Sa cavale le rapproche d'un ami d'enfance, depuis longtemps perdu de vue, apparatchik minier corrompu, qui doit, lui aussi, disparaître avant la découverte de ses multiples trafics. Leur amitié, arrosée dignement, est plus forte que leurs divergences politiques : l'un penche pour la révolution de Maidan, l'autre ne jure que par les Russes. Les voilà partis ensembles dans un road-trip (à traduire en russe, plus qu'en ukrainien) au volant d'une robuste Volga noire qui va résister aux vicissitudes de leur fuite éperdue. La recherche de leur dulcinées respectives n'est qu'un prétexte à parcourir cette improbable province dont le roman de Cédric Gras met en valeur la beauté industrielle déchue.
Trois mots pour éclairer le sujet :
* Irrédentisme: le mot, inventé par les Italiens, désigne le sentiment d'appartenir à un autre pays que le sien, par sa langue, sa culture et ses traditions. Lors de la révolution de Maidan, à Kiev, le Donbass, encore fier d'une ancienne tradition minière, avec son charbon d'excellence (l'anthracite aux reflets de diamants), regarde plutôt du côté de la Russie (version URSS) plutôt que du côté d'une Ukraine sensible aux sirènes de l'Europe. La guerre qui s'ensuit, d'avril 2014 à début 2015, fait plus de 5000 morts et de 12 000 blessés. Les accords de Minsk (12 février 2015) imposent un cessez-le-feu difficilement respecté. Entre temps la Crimée a été annexée par la Russie. La Transnitrie connait la même situation, sur l'autre flan de l'Ukraine. Comme des précipités d'URSS dissoute, renaissent ces entités innomées dans une curieuse chimie politique.
* Ostalgie : le mot désigne cette nostalgie du mode de vie soviétique des anciens pays de l'Est. C'est l'état d'esprit du Donbass. Point de salut du côté de l'Europe trop riche : les ukrainiens seront toujours les derniers, hormis leurs filles blondes aux yeux bleus qui rêvent de riches mariage à l'ouest.
Faute d'idéologie, le communisme est bien mort, même si les étoiles rouges accrochées aux monuments continuent à briller, les statues de Lénine a montrer du doigt un avenir radieux dont il ne subsiste que le souvenir enjolivé d'une frugalité paisible et fraternelle. En contraste, les ukrainiens sont diabolisés dans un étrange télescopage temporel qui les identifie aux envahisseurs hitlériens qu'il faut combattre avec les armes (et les idées) rouillées de la seconde guerre mondiale. le tout dans un halo de vapeurs d'alcools très fort...

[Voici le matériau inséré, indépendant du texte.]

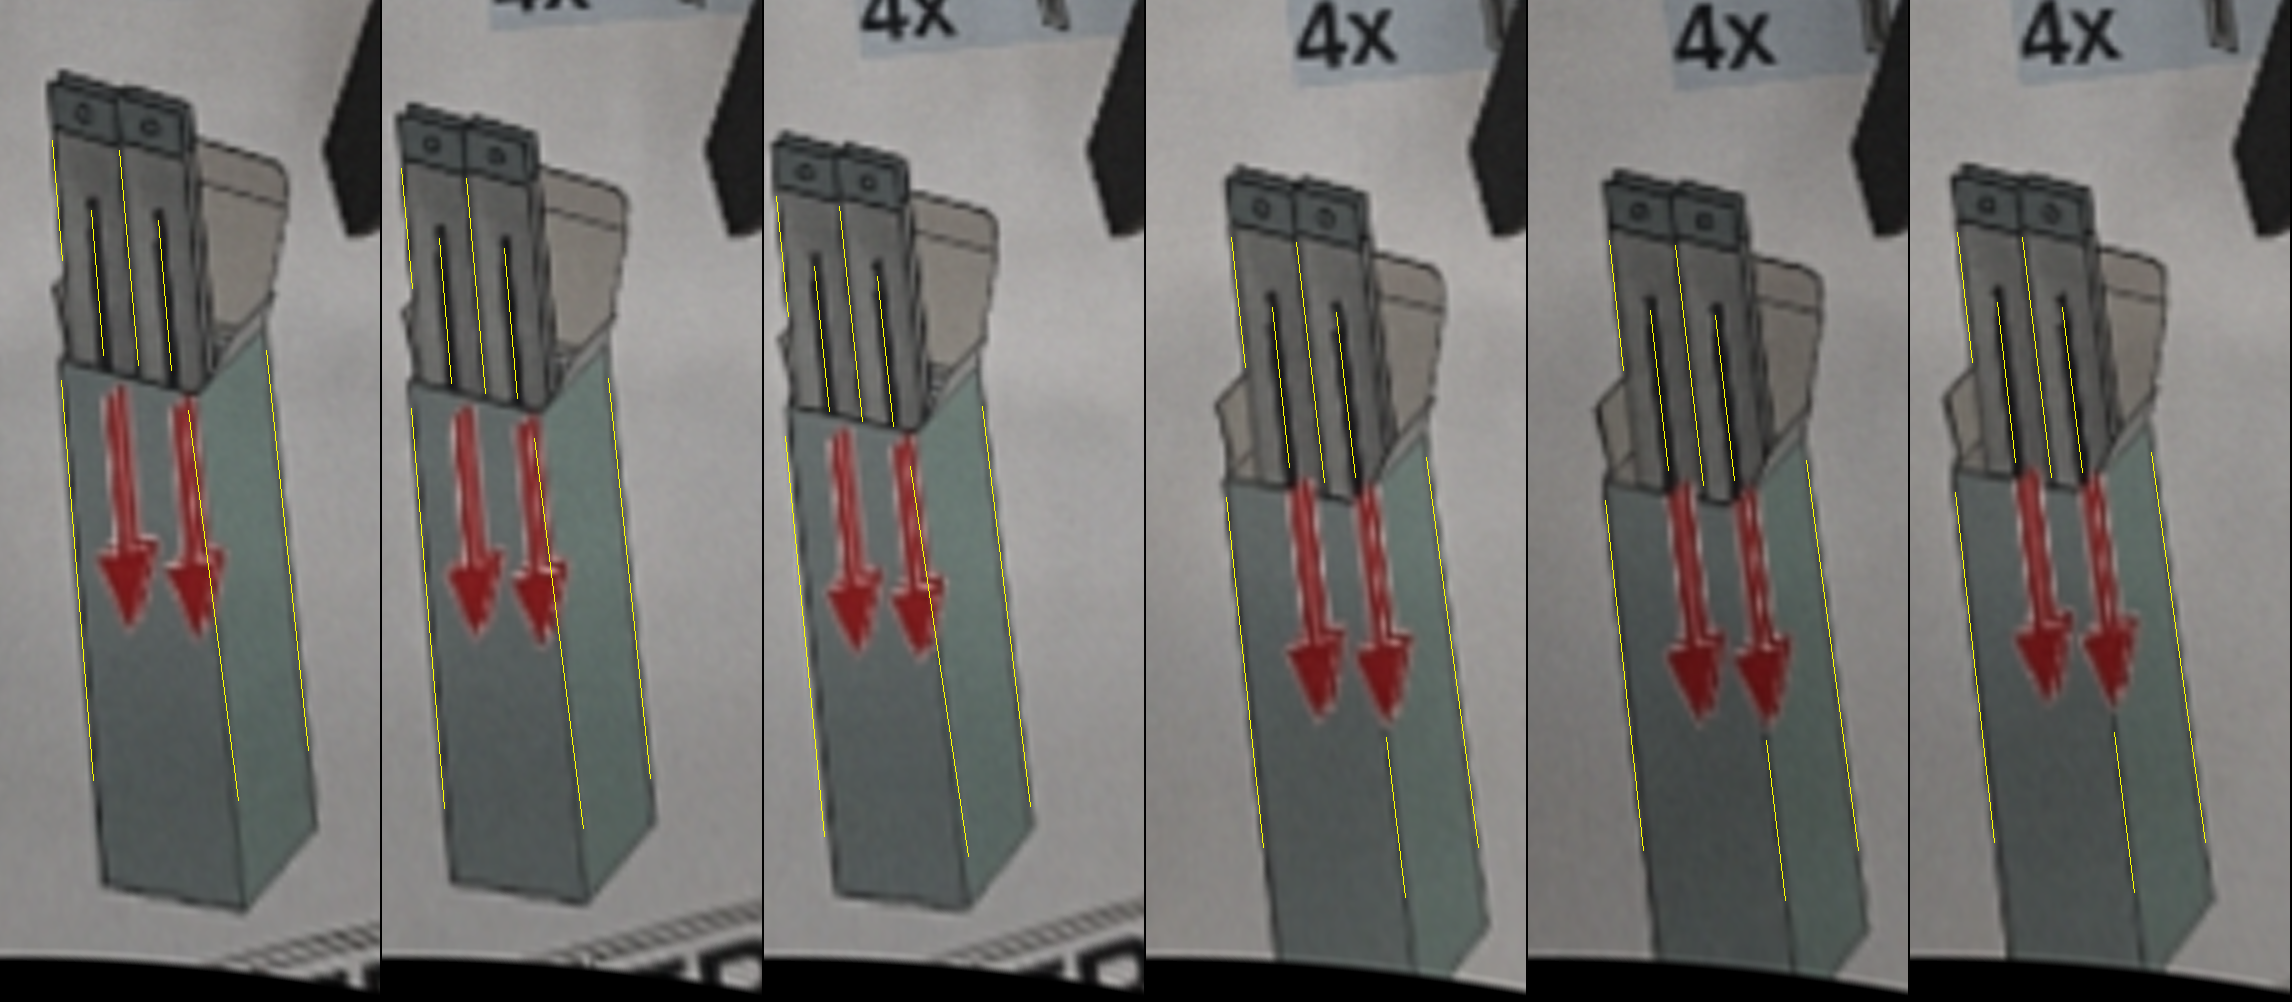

* Réfugiés : Alors que les pays nantis discutent à l'infini de contenu de ce substantif (réfugiés politiques, réfugiés économiques), ce récit montre crûment que parmi les blessés et les cadavres, dans l'horreur d'une guerre aveugle qui ne distingue pas les civils des combattants, le salut est dans la fuite. Dans un pays en guerre la survie consiste à le quitter. Vérité élémentaire à rappeler en ces temps de migrations...
Il s'agit d'un récit plus que de roman. L'intrigue sentimentale n'est qu'un prétexte à cette odyssée dont les Pénélopes font plutôt de la figuration.
Le lecteur parcourt l'histoire comme la géographie de ces confins si peu familiers. Il et confronté aux horreurs de la guerre, les mêmes depuis Goya. Elles ont, certes, épargné l'Europe depuis 70 ans, mais la cernent désormais, affolant ses repères politiques dans l'exacerbation d'un complexe obsidional. Cédric Gras relate, en correspondant de guerre, ce périple où la géopolitique l'emporte sur la romance. Il connaît parfaitement son sujet pour y avoir dirigé l'Alliance française. Il révèle un vrai talent d'écrivain-voyageur, avec des traits de couleur qui évoquent Curzio Malaparte, Nicolas Bouvier, Sylvain Tesson, ou Jean Rolin.

Lien : https://diacritiques.blogspo..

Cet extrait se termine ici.